Footnote: In Alspach v. State, 440 N.E.2d 502, 505 (Ind. Ct. App. 1982), our court held:

Miranda warnings need not be given by probation officers legitimately engaged in the supervision of probationers when a) the probationer is not in custody, b) the interrogation is reasonably related to the officer’s duty to supervise the probationer, and, c) the questioning is reasonable under all the circumstances, including the length of time and hour of the day or night it is conducted, the manner in which it is conducted, the persons present during questioning, and the place where it is conducted.

Because the issue of whether Brabandt was in custody is dispositive, we do not reach the questions whether conditions (b) and (c) were met.


Footnote: At oral argument, Brabandt’s counsel argued that a probation officer is an agent of the state who must give Miranda warnings under any conditions akin to custodial interrogation. Concluding that Brabandt was not in custody, we do not reach the question of whether Collins was, in this case, a law enforcement officer under the meaning of Miranda.

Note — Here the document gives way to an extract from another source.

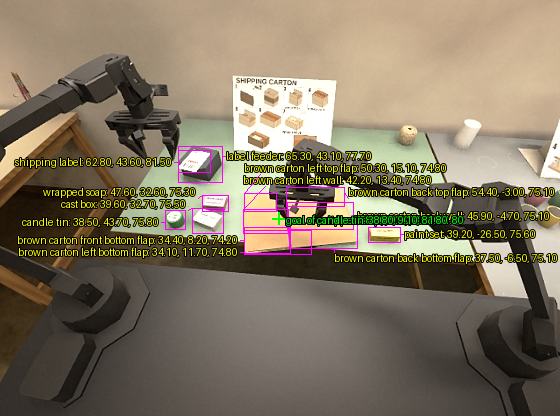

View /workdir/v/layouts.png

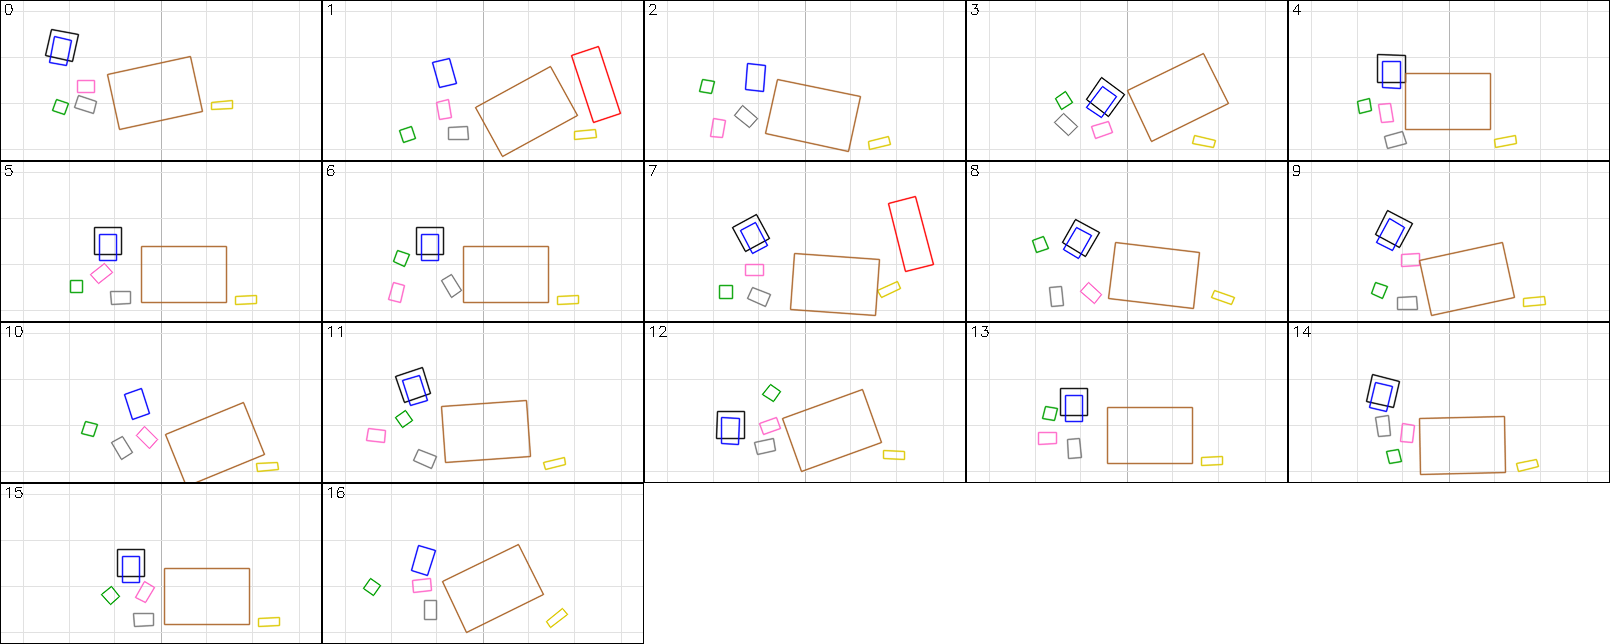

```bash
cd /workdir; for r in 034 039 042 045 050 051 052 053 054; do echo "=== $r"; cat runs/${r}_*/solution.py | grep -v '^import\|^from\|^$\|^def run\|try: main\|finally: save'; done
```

Footnote: We note that Brabandt initialed a statement on the Affidavit verifying that his confession was being made voluntarily. Furthermore, contrary to Brabandt’s assertions, the trial court did judge the voluntariness of his statement. Finding that Brabandt had violated his probation, the trial court concluded, “You did sign a document, although you’re denying it today, you signed it, and I don’t believe there’s any coercion of that at all.” Appellant’s Appendix at 77.